Privacy? – Does it exist online?
August 7, 2006 by Jason Bean
Filed under Computers
One of the items that’s definitely changed over the course of years on this earth is the concept of privacy. Used to be, the only way for personal news to spread about someone was if you shared a secret with someone that didn’t understand the concept of secrets.
Nowadays however it’s a whole different story isn’t it? With the recent news that AOL accidentally shared the browsing habits of its almost 700,000 subscribers, it seems you can’t do anything anymore without thinking someone else noticing, even though it took over a week for this to be noticed.
The link to the actual file, containing searches done by users whose personal ID are replaced with random numbers, is no longer available.
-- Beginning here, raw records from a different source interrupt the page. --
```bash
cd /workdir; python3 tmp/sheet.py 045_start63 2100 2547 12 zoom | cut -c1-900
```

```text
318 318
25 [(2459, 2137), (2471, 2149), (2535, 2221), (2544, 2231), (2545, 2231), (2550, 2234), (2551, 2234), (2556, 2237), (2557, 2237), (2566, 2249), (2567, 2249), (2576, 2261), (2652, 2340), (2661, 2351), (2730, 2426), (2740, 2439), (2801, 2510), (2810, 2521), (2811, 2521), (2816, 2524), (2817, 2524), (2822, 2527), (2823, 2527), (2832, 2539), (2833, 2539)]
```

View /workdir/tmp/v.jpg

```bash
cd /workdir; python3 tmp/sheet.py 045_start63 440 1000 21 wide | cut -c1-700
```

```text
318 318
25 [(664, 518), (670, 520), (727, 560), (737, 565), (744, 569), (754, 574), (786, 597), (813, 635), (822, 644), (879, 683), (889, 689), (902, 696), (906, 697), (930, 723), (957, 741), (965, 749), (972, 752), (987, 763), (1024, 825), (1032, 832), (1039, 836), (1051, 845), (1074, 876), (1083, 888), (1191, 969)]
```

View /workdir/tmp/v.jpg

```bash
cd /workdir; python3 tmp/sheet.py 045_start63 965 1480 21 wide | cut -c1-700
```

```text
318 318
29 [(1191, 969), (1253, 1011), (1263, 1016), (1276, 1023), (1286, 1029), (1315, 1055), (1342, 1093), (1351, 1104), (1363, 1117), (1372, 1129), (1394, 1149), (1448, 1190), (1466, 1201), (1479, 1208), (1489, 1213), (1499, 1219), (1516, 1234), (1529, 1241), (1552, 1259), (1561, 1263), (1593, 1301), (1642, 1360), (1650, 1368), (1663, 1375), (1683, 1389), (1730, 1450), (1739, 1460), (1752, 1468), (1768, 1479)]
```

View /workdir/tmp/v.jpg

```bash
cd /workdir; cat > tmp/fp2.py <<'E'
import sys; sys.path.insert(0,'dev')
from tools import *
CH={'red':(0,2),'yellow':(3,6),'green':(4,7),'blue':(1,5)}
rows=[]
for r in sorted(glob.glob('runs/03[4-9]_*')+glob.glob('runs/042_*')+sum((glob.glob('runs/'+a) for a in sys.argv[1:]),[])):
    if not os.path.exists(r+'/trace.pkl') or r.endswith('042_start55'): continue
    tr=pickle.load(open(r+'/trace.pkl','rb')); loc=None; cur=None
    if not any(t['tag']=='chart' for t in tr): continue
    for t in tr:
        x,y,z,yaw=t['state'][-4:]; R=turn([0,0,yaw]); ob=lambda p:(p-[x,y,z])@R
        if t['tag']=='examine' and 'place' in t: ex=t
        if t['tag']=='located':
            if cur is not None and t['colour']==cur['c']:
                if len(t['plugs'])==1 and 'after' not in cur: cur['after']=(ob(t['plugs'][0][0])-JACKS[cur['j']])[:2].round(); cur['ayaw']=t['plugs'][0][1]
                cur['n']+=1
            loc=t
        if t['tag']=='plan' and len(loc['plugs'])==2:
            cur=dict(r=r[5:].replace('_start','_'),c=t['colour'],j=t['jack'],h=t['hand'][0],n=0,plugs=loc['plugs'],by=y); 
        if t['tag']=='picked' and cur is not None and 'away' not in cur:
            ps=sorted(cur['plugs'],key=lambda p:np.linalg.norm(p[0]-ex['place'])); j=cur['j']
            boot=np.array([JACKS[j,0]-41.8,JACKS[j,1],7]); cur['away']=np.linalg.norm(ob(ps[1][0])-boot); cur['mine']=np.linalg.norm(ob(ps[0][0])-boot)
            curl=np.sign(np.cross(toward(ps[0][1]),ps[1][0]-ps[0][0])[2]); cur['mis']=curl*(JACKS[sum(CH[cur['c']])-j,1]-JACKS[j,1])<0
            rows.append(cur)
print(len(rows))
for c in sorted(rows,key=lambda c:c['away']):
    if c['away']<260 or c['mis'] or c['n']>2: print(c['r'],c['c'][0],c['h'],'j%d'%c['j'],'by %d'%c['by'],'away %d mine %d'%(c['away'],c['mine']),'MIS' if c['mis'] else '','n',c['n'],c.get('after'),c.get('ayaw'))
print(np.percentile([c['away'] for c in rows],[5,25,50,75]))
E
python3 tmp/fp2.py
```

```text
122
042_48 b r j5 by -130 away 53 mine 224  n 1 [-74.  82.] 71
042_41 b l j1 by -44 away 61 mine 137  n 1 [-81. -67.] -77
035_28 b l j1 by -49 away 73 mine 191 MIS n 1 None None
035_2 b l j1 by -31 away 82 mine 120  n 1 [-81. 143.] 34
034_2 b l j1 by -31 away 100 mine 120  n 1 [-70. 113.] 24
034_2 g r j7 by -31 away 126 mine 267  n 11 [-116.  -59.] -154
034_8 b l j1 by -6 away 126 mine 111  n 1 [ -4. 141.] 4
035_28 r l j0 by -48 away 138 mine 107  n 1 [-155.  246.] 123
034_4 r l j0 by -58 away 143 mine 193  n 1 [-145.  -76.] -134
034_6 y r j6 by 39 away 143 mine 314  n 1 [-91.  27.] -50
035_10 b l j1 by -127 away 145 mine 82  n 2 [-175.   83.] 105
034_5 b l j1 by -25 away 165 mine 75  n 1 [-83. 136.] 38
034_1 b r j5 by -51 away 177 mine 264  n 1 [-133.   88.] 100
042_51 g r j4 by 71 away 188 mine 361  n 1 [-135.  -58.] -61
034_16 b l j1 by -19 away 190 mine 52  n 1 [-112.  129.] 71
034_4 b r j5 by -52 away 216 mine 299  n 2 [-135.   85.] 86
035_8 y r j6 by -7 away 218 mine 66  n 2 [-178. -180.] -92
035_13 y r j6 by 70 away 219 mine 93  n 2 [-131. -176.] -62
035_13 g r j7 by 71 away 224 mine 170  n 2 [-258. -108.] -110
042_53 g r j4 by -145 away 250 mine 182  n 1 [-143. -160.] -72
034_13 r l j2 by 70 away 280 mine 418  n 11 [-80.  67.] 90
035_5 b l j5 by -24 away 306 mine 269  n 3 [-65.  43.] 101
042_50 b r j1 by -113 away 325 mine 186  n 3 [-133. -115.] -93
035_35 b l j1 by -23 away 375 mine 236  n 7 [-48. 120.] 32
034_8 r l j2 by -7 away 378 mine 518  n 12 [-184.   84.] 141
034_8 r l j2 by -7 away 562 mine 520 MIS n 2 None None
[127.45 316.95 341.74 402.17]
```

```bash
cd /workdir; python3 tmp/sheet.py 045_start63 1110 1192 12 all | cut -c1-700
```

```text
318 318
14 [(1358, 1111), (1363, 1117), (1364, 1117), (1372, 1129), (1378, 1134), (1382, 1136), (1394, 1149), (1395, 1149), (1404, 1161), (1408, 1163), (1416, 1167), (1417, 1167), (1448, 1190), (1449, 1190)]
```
“This was a screw-up, and we’re angry and upset about it,” Andrew Weinstein, an AOL spokesman, said. “It was an innocent-enough attempt to reach out to the academic community with new research tools, but it was obviously not appropriately vetted, and if it had been, it would have been stopped in an instant.”
Should we really expect privacy online though? The information released by AOL were the actually search patterns from a group of users. The only identification that was changed and replaced with a numeric identifier was the screenname.
Even though the internet is accessed from our private homes (most of the time), should the internet itself be considered private? Should we even try to segment access location to privacy? Should the internet be considered private if I access it from home or a personal computer on my own personal internet access. What if I access it from a personal computer while sitting in Starbucks? Does it matter if I’m on a business computer and using their access?
If the internet is just a collection of otherwise publicly available content, is it any different than going to the library? I would never assume that I could go into a library and check-out a bunch of books on terrorism, bomb-making, murder, etc., and not think at least the librarian, someone looking at the same shelf of books, or the management staff would be able to know my check-out history.